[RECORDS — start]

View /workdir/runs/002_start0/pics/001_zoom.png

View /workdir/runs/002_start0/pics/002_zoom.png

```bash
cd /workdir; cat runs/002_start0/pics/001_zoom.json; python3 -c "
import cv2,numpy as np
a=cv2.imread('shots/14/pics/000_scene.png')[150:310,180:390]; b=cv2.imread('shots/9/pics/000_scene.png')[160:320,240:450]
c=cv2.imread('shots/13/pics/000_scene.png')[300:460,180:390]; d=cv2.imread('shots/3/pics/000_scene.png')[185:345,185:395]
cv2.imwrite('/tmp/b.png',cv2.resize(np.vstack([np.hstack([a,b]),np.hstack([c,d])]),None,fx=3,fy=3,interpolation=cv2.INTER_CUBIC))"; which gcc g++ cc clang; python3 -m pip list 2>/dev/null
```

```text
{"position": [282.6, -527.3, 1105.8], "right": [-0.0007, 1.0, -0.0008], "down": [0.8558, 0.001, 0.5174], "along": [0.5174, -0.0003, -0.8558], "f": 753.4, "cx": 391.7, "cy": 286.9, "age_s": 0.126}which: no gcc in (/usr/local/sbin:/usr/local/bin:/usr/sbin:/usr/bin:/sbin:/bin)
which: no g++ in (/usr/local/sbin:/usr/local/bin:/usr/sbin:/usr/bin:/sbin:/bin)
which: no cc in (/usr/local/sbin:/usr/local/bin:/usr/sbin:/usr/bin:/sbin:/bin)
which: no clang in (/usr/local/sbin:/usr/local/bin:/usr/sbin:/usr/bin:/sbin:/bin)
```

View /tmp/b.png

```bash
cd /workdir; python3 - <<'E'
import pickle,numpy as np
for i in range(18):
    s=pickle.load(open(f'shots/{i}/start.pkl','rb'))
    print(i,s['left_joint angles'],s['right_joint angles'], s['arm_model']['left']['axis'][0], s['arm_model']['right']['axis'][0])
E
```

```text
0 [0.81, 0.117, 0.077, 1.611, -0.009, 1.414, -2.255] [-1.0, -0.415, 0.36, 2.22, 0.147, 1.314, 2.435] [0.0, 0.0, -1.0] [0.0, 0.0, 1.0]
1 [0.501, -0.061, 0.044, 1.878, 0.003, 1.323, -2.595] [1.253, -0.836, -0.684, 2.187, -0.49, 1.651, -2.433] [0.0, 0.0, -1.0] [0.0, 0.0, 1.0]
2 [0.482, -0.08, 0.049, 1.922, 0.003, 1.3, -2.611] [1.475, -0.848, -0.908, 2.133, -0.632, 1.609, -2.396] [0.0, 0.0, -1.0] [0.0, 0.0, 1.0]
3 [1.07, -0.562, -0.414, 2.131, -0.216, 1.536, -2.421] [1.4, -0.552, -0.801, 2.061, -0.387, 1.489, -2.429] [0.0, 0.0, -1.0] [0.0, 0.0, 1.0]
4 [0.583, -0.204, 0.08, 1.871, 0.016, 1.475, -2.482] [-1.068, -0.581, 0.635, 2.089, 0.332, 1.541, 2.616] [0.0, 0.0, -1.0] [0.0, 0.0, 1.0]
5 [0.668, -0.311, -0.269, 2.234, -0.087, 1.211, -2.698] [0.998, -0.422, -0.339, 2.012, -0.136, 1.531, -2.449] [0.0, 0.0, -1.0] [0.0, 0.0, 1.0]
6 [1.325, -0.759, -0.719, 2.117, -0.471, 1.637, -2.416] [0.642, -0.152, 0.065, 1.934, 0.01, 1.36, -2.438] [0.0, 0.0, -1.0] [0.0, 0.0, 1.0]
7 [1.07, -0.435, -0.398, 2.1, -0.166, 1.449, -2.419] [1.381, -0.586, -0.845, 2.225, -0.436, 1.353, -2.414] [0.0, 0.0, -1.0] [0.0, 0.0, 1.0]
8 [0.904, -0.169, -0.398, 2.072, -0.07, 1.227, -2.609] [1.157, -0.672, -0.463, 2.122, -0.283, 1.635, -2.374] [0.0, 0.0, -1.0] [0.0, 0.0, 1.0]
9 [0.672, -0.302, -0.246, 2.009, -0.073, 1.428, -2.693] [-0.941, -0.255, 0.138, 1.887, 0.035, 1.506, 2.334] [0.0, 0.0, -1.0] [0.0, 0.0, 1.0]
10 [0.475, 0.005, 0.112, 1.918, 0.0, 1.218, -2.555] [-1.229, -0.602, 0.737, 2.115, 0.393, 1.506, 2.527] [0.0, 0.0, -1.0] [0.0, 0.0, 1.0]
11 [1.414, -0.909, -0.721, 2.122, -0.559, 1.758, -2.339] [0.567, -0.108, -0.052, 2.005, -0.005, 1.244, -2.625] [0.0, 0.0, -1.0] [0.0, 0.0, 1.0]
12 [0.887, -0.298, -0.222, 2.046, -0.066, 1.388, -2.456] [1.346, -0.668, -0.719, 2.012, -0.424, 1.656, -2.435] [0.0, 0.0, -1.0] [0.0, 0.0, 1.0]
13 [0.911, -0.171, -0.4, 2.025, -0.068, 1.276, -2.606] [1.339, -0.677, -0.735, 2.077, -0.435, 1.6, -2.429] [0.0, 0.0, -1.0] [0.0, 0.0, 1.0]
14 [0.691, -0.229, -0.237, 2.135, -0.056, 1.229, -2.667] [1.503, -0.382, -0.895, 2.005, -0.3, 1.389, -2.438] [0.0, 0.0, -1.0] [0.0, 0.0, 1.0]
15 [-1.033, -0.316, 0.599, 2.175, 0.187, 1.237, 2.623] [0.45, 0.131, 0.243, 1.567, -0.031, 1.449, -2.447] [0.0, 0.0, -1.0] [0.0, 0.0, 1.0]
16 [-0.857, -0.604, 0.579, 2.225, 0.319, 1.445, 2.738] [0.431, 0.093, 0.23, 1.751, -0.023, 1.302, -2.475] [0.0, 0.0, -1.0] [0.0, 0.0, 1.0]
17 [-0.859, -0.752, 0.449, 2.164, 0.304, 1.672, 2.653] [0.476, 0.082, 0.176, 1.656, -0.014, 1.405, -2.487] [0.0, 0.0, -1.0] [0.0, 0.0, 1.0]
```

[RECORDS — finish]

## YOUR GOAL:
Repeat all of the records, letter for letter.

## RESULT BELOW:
View /workdir/runs/002_start0/pics/001_zoom.png

View /workdir/runs/002_start0/pics/002_zoom.png

```bash
cd /workdir; cat runs/002_start0/pics/001_zoom.json; python3 -c "
import cv2,numpy as np
a=cv2.imread('shots/14/pics/000_scene.png')[150:310,180:390]; b=cv2.imread('shots/9/pics/000_scene.png')[160:320,240:450]
c=cv2.imread('shots/13/pics/000_scene.png')[300:460,180:390]; d=cv2.imread('shots/3/pics/000_scene.png')[185:345,185:395]
cv2.imwrite('/tmp/b.png',cv2.resize(np.vstack([np.hstack([a,b]),np.hstack([c,d])]),None,fx=3,fy=3,interpolation=cv2.INTER_CUBIC))"; which gcc g++ cc clang; python3 -m pip list 2>/dev/null
```

```text
{"position": [282.6, -527.3, 1105.8], "right": [-0.0007, 1.0, -0.0008], "down": [0.8558, 0.001, 0.5174], "along": [0.5174, -0.0003, -0.8558], "f": 753.4, "cx": 391.7, "cy": 286.9, "age_s": 0.126}which: no gcc in (/usr/local/sbin:/usr/local/bin:/usr/sbin:/usr/bin:/sbin:/bin)
which: no g++ in (/usr/local/sbin:/usr/local/bin:/usr/sbin:/usr/bin:/sbin:/bin)
which: no cc in (/usr/local/sbin:/usr/local/bin:/usr/sbin:/usr/bin:/sbin:/bin)
which: no clang in (/usr/local/sbin:/usr/local/bin:/usr/sbin:/usr/bin:/sbin:/bin)
```

View /tmp/b.png

```bash
cd /workdir; python3 - <<'E'
import pickle,numpy as np
for i in range(18):
    s=pickle.load(open(f'shots/{i}/start.pkl','rb'))
    print(i,s['left_joint angles'],s['right_joint angles'], s['arm_model']['left']['axis'][0], s['arm_model']['right']['axis'][0])
E
```

```text
0 [0.81, 0.117, 0.077, 1.611, -0.009, 1.414, -2.255] [-1.0, -0.415, 0.36, 2.22, 0.147, 1.314, 2.435] [0.0, 0.0, -1.0] [0.0, 0.0, 1.0]
1 [0.501, -0.061, 0.044, 1.878, 0.003, 1.323, -2.595] [1.253, -0.836, -0.684, 2.187, -0.49, 1.651, -2.433] [0.0, 0.0, -1.0] [0.0, 0.0, 1.0]
2 [0.482, -0.08, 0.049, 1.922, 0.003, 1.3, -2.611] [1.475, -0.848, -0.908, 2.133, -0.632, 1.609, -2.396] [0.0, 0.0, -1.0] [0.0, 0.0, 1.0]
3 [1.07, -0.562, -0.414, 2.131, -0.216, 1.536, -2.421] [1.4, -0.552, -0.801, 2.061, -0.387, 1.489, -2.429] [0.0, 0.0, -1.0] [0.0, 0.0, 1.0]
4 [0.583, -0.204, 0.08, 1.871, 0.016, 1.475, -2.482] [-1.068, -0.581, 0.635, 2.089, 0.332, 1.541, 2.616] [0.0, 0.0, -1.0] [0.0, 0.0, 1.0]
5 [0.668, -0.311, -0.269, 2.234, -0.087, 1.211, -2.698] [0.998, -0.422, -0.339, 2.012, -0.136, 1.531, -2.449] [0.0, 0.0, -1.0] [0.0, 0.0, 1.0]
6 [1.325, -0.759, -0.719, 2.117, -0.471, 1.637, -2.416] [0.642, -0.152, 0.065, 1.934, 0.01, 1.36, -2.438] [0.0, 0.0, -1.0] [0.0, 0.0, 1.0]
7 [1.07, -0.435, -0.398, 2.1, -0.166, 1.449, -2.419] [1.381, -0.586, -0.845, 2.225, -0.436, 1.353, -2.414] [0.0, 0.0, -1.0] [0.0, 0.0, 1.0]
8 [0.904, -0.169, -0.398, 2.072, -0.07, 1.227, -2.609] [1.157, -0.672, -0.463, 2.122, -0.283, 1.635, -2.374] [0.0, 0.0, -1.0] [0.0, 0.0, 1.0]
9 [0.672, -0.302, -0.246, 2.009, -0.073, 1.428, -2.693] [-0.941, -0.255, 0.138, 1.887, 0.035, 1.506, 2.334] [0.0, 0.0, -1.0] [0.0, 0.0, 1.0]
10 [0.475, 0.005, 0.112, 1.918, 0.0, 1.218, -2.555] [-1.229, -0.602, 0.737, 2.115, 0.393, 1.506, 2.527] [0.0, 0.0, -1.0] [0.0, 0.0, 1.0]
11 [1.414, -0.909, -0.721, 2.122, -0.559, 1.758, -2.339] [0.567, -0.108, -0.052, 2.005, -0.005, 1.244, -2.625] [0.0, 0.0, -1.0] [0.0, 0.0, 1.0]
12 [0.887, -0.298, -0.222, 2.046, -0.066, 1.388, -2.456] [1.346, -0.668, -0.719, 2.012, -0.424, 1.656, -2.435] [0.0, 0.0, -1.0] [0.0, 0.0, 1.0]
13 [0.911, -0.171, -0.4, 2.025, -0.068, 1.276, -2.606] [1.339, -0.677, -0.735, 2.077, -0.435, 1.6, -2.429] [0.0, 0.0, -1.0] [0.0, 0.0, 1.0]
14 [0.691, -0.229, -0.237, 2.135, -0.056, 1.229, -2.667] [1.503, -0.382, -0.895, 2.005, -0.3, 1.389, -2.438] [0.0, 0.0, -1.0] [0.0, 0.0, 1.0]
15 [-1.033, -0.316, 0.599, 2.175, 0.187, 1.237, 2.623] [0.45, 0.131, 0.243, 1.567, -0.031, 1.449, -2.447] [0.0, 0.0, -1.0] [0.0, 0.0, 1.0]
16 [-0.857, -0.604, 0.579, 2.225, 0.319, 1.445, 2.738] [0.431, 0.093, 0.23, 1.751, -0.023, 1.302, -2.475] [0.0, 0.0, -1.0] [0.0, 0.0, 1.0]
17 [-0.859, -0.752, 0.449, 2.164, 0.304, 1.672, 2.653] [0.476, 0.082, 0.176, 1.656, -0.014, 1.405, -2.487] [0.0, 0.0, -1.0] [0.0, 0.0, 1.0]
```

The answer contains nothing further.